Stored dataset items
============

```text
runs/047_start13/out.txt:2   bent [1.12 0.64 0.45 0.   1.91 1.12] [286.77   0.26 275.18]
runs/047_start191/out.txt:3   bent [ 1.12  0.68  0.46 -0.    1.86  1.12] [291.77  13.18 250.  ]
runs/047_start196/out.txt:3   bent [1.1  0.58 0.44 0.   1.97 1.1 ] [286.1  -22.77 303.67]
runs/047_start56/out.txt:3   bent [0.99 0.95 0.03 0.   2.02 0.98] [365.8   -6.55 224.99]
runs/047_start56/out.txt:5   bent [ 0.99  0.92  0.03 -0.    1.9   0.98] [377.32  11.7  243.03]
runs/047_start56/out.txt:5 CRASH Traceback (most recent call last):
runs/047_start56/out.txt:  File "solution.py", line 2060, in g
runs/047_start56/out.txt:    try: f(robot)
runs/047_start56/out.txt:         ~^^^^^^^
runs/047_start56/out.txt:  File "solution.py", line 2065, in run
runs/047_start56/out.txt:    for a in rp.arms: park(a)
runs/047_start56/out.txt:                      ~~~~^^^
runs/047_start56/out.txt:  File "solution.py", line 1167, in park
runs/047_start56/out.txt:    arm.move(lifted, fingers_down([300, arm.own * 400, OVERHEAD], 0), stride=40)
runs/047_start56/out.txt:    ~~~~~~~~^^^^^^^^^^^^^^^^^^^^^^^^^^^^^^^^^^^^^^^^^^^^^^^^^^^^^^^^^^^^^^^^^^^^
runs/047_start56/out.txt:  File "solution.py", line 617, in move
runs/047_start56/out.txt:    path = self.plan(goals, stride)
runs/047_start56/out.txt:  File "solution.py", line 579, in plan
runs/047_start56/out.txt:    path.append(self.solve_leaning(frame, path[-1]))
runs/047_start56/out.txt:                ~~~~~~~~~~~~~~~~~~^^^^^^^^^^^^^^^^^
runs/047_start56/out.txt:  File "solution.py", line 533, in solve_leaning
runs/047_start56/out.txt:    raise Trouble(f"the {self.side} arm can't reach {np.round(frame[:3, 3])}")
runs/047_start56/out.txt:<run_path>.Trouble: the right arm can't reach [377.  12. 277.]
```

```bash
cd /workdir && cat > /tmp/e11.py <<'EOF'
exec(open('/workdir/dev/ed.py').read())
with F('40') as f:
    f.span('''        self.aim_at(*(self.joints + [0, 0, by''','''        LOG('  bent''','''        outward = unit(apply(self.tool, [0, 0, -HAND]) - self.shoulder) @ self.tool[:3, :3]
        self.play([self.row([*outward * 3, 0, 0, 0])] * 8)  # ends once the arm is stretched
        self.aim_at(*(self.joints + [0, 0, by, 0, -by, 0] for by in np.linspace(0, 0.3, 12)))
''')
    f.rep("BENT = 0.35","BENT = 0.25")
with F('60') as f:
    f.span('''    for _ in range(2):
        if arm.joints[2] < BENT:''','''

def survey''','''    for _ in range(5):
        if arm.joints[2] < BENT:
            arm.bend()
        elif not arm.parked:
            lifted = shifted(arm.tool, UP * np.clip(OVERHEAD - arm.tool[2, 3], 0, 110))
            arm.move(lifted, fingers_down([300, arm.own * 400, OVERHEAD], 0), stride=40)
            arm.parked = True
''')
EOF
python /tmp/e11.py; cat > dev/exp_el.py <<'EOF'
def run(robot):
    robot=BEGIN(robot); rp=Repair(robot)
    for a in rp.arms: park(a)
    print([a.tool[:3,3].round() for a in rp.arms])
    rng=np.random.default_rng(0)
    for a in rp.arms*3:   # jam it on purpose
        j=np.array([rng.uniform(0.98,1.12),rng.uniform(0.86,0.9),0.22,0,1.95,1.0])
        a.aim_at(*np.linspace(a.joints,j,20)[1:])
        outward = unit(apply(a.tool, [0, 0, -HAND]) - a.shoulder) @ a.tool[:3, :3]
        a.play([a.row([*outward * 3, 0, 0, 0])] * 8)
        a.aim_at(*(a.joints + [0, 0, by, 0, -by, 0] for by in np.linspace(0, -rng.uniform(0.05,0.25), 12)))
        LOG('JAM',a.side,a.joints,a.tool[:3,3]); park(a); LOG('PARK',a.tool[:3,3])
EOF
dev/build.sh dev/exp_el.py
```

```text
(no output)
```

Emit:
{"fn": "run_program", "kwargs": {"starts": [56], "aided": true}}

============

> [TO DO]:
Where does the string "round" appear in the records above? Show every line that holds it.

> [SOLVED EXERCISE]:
runs/047_start56/out.txt:    raise Trouble(f"the {self.side} arm can't reach {np.round(frame[:3, 3])}")
    print([a.tool[:3,3].round() for a in rp.arms])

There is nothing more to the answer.